I was wondering if it is possible to become fluent in Korean using only Memrise? Is there anyone who has taken any of the official Memrise Korean courses and become fluent?

I must say, I’ve tried lots of different language learning apps, and Memrise is by far the best one out there. I’m really enjoying the new UI and videos from ‘the locals’ it really helps with my listening skills to be able to hear the same words spoken by different people of all ages. I think I’ve learnt more Korean using the App in a few days than I have with studying from books. I’m currently using some TTMIK material as a supplement, but I’m considering just solely using the app to achieve my goal of being able to speak, understand and hold a conversation in Korean. I know it’s been stated that you are likely to retain things more if you write them down, but I feel that the less I write down the better as it forces my brain to memorise more things and I think the app is really improving my overall memory.

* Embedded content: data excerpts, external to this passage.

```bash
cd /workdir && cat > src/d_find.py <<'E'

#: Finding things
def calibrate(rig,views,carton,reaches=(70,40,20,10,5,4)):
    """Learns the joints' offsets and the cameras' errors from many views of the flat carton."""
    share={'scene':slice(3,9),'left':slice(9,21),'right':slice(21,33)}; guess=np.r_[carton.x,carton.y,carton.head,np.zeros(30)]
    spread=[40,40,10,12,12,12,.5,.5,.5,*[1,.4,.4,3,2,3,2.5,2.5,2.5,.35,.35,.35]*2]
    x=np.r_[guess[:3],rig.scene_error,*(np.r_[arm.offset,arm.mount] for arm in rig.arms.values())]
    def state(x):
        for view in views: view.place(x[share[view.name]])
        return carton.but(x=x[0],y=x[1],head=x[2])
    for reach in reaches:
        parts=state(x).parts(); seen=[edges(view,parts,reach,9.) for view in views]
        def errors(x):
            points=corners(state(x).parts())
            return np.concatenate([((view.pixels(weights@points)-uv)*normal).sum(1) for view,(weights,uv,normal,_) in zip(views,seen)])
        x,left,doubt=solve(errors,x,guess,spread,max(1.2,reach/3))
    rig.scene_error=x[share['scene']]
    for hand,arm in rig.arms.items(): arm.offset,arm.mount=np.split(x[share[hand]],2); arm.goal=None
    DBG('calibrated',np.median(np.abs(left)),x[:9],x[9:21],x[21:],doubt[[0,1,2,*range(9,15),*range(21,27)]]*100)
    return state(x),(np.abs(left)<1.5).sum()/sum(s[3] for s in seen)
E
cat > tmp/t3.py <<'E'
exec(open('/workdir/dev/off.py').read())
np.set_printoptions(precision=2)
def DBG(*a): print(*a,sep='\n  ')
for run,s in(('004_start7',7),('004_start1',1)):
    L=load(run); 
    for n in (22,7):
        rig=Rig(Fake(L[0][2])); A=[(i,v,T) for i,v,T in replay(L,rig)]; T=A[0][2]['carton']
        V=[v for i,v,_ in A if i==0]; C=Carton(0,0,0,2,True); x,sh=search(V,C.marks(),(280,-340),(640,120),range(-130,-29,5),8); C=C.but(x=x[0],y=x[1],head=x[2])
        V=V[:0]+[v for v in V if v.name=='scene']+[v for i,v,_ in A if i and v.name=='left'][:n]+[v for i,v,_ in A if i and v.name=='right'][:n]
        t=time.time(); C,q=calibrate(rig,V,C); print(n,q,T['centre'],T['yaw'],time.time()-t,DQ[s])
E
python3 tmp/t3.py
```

I’m also liking these grammar sections which give you insight into the structure of sentences and other useful information you may need. I think Memrise has everything you need so will solely be using this for the next few months. Would be interested to know your thoughts and if you’re also only using Memrise to learn your language.


While I agree that Memrise is one of the best (with supplemented materials), it really depends on your definition of fluency. Native speakers in the real world are going to talk much faster, and use a lot more words and grammar that the Memrise courses haven’t touched (yet). It’s easy to listen for the stuff you already know, or the stuff you’re expecting to hear, but it’s much harder to gain fluency if you aren’t having actual conversations with people. I’d use the language exchange app HelloTalk to supplement Memrise! You can practice talking with real people and kind of judge how “fluent” you are.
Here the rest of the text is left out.